Kane shouldered the big Fifty again and put one of the mutants out of his misery, the half-inch, two-ounce bullet shearing through the Fomorian’s throat and destroying neck bones on its exit. Shreds of skin and muscle still held the head dangling from the creature’s shoulders, but the flopping head pulled him off-balance, dragging him to the ground in a grisly mess.
So far, Kane had used up one of the ten minutes he had provided for the Cerberus computer team to save the day, and he’d accounted for five of the enemy. While that might have been good news, Epona’s forest eyes informed him that he’d barely taken care of one-tenth of the raiders’ numbers.

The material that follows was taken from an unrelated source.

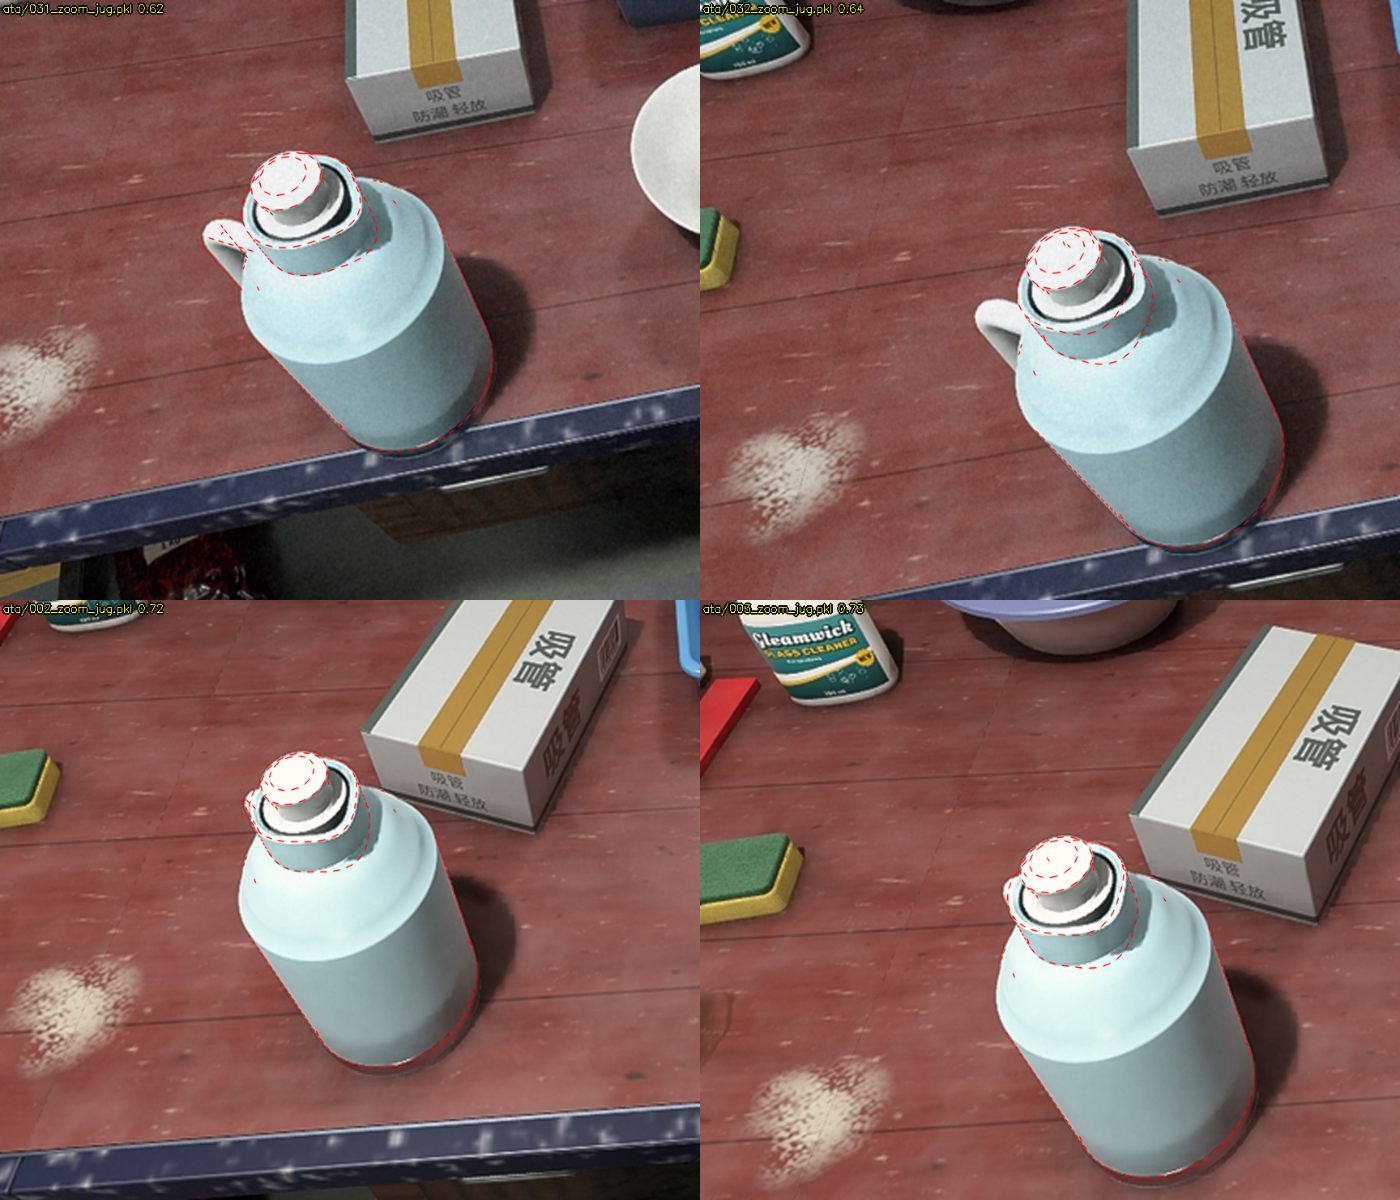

Kane remembered the sheer carnage that the Silver Hand of Nadhua had wrought when it had been used against the Cerberus staff by Maccan. Brigid had explained that the Silver Hand was Nadhua’s chief weapon in war against the Fomorian hordes. The immortal warrior had Kane’s respect and envy. Respect because Nadhua had battled these beasts alone, perhaps in odds this strenuous, and envy because Kane didn’t have a high-energy force projector to supply an edge against the superior numbers and strength of the Fomorians.
All he had were another twenty rounds of .50-caliber BMG rounds, and three magazines for an AK-47. He’d expended six of the big bullets in killing four of the creatures, and a third of an AK-47 payload in taking out the fifth. That kind of math meant that he wouldn’t have enough firepower to deal with the fifty-plus remaining mutants. If Balor proceeded closer, the faint advantage of sensory ability that Epona had given him would be taken away, making things much more difficult.
“Lakesh, I’m being pressed too hard. The numbers aren’t with me,” Kane said. “It might be a good idea to let Thrush drop an ICBM on this mountain.”
“We’ve already got one Kane sacrificing his existence for us,” Lakesh responded. “You adding to the carnage isn’t going to do anything for the Appalachians. The kind of firepower Thrush wants to bring to bear is going to render the rift valley running through Pennsylvania an uninhabitable wasteland, and there’s no guarantee that Enlil will let his ship sit still long enough to take a hit.”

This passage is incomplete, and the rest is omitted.